O segundo estudo acompanhou o grupo de técnicos
– psicólogos e assistentes sociais – que atuava nas
dependências da procuradoria. O terceiro foi voltado para a população-alvo.
“Estudamos uma população que não fazia parte
da clientela atendida, mas que era equivalente do ponto de vista social.
Essa população serviu como grupo de controle”, disse
a pesquisadora do Nepo.
Inovação social
Os autores do estudo contaram com a consultoria de uma
especialista em avaliação de projetos sociais, a socióloga
Regina Faria. “Ela nos ajudou a delinear o projeto utilizando
um modelo que chamamos de avaliação formativa: à
medida que os resultados vão sendo produzidos, são introduzidas
alterações no atendimento. Com isso não era necessário
esperar que o projeto acabasse para que melhorias pudessem ser feitas”,
disse Maria Coleta.
Esse modelo, segundo a professora do Departamento de
Demografia da Unicamp, é coerente com a linha de pesquisa do
Projeto de Políticas Públicas da FAPESP, uma vez que a
tecnologia social gerada pode ser transferida para aplicação
na sociedade.
“A cada momento, a pequisa era discutida com as
equipes, para que elas aprimorassem as ações. A própria
característica da PróMulher, Família e Cidadania,
cujos técnicos tinham abertura para a constante reelaboração
dos procedimentos, facilitou essa tarefa. O tempo todo eles puderam
se expressar sobre pontos positivos e dificuldades encontradas”,
contou.
Foram realizados, então, workshops de treinamento
com os técnicos que estavam trabalhando e, no fim do processo,
com os defensores públicos que passaram a atuar depois. “Nos
workshops utilizamos a estrutura do que seria um programa de treinamento
para mediadores”, disse.
Na segunda parte, segundo Maria Coleta, o livro expõe
detalhadamente o método transdisciplinar resultante de toda a
pesquisa. “Basicamente, demos instrumentos para que advogados,
psicólogos e assistentes sociais possam agir em seus respectivos
setores de forma coordenada”, afirmou.
O livro dá recomendações práticas
para uma efetiva transdisciplinaridade, recomenda procedimentos técnicos
para o estabelecimento de acordos e apresenta dicas de linguagem e atitude,
além de sugerir uma bibliografia para aprofundamento na metodologia.
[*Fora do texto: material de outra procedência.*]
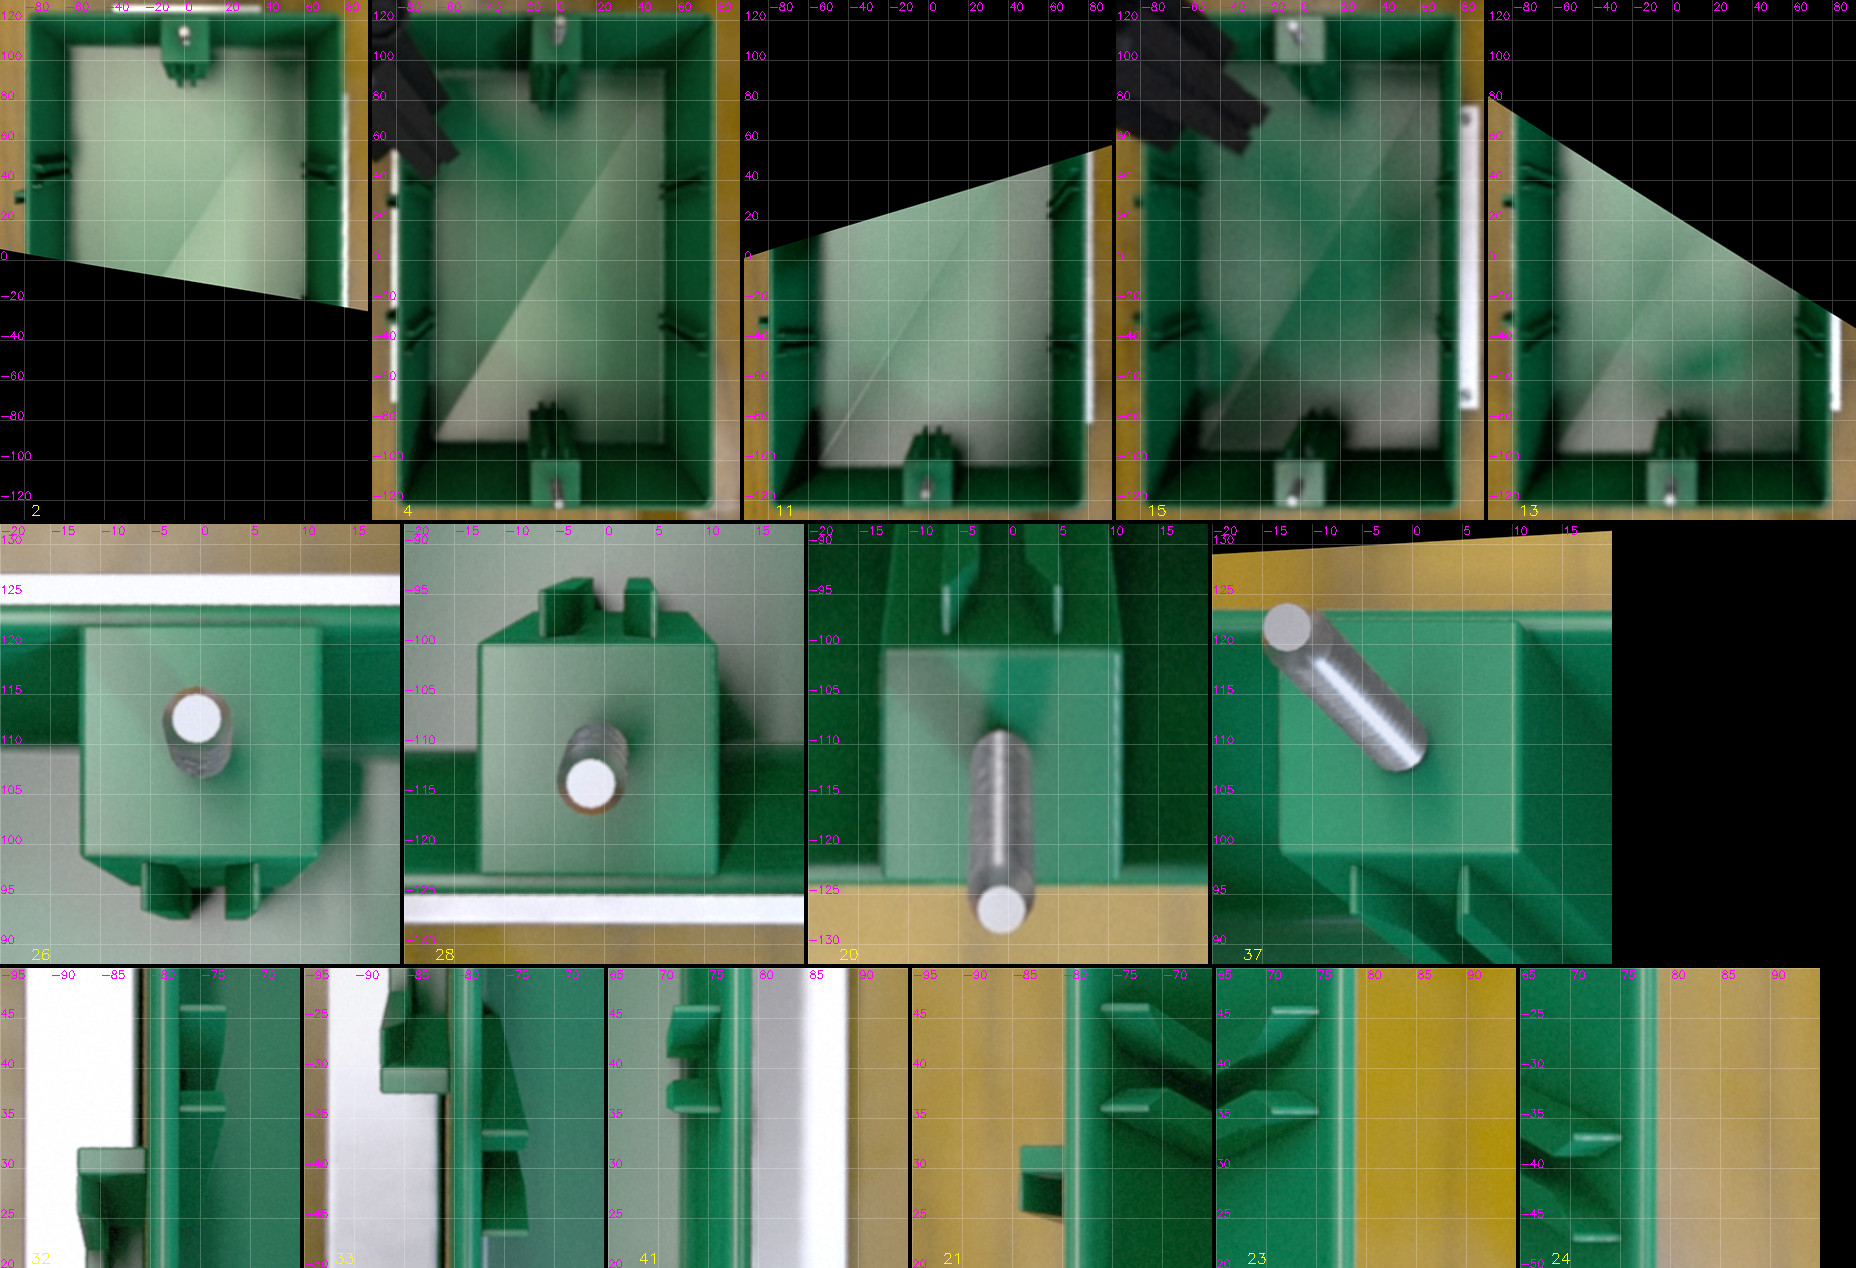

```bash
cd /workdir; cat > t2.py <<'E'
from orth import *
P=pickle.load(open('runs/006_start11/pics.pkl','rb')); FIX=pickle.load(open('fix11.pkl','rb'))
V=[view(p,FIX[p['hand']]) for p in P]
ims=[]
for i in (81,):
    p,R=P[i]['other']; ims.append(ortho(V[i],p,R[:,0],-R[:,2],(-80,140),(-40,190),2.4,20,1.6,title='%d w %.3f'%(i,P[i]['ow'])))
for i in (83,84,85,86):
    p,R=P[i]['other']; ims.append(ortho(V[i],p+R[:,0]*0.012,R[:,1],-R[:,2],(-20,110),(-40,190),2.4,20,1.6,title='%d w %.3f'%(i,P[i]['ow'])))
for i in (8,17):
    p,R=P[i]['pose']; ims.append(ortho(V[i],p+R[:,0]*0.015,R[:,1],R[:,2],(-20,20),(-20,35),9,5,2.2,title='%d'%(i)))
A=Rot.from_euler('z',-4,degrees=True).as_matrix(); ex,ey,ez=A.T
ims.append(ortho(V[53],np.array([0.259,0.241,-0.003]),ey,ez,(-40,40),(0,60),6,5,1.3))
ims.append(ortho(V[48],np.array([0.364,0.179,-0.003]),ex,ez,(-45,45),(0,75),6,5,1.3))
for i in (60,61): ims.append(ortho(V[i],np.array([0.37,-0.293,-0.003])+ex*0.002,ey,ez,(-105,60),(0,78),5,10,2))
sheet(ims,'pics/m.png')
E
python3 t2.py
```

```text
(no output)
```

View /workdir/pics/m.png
Um anexo traz ainda remissões a casos paradigmáticos,
em que alguns relatos de mediação de conflitos foram editados
e narrados. “O resultado é um verdadeiro instrumental de
trabalho, na forma de um manual bastante prático”, disse
a coordenadora do estudo.
A equipe de pesquisa teve cerca de dez profissionais
fixos e inúmeras contribuições. Além da
coordenadora, a organização do livro coube à socióloga
Sandra Unbehaum e às psicanalistas Malvina Muszkat e Susana Muszkat.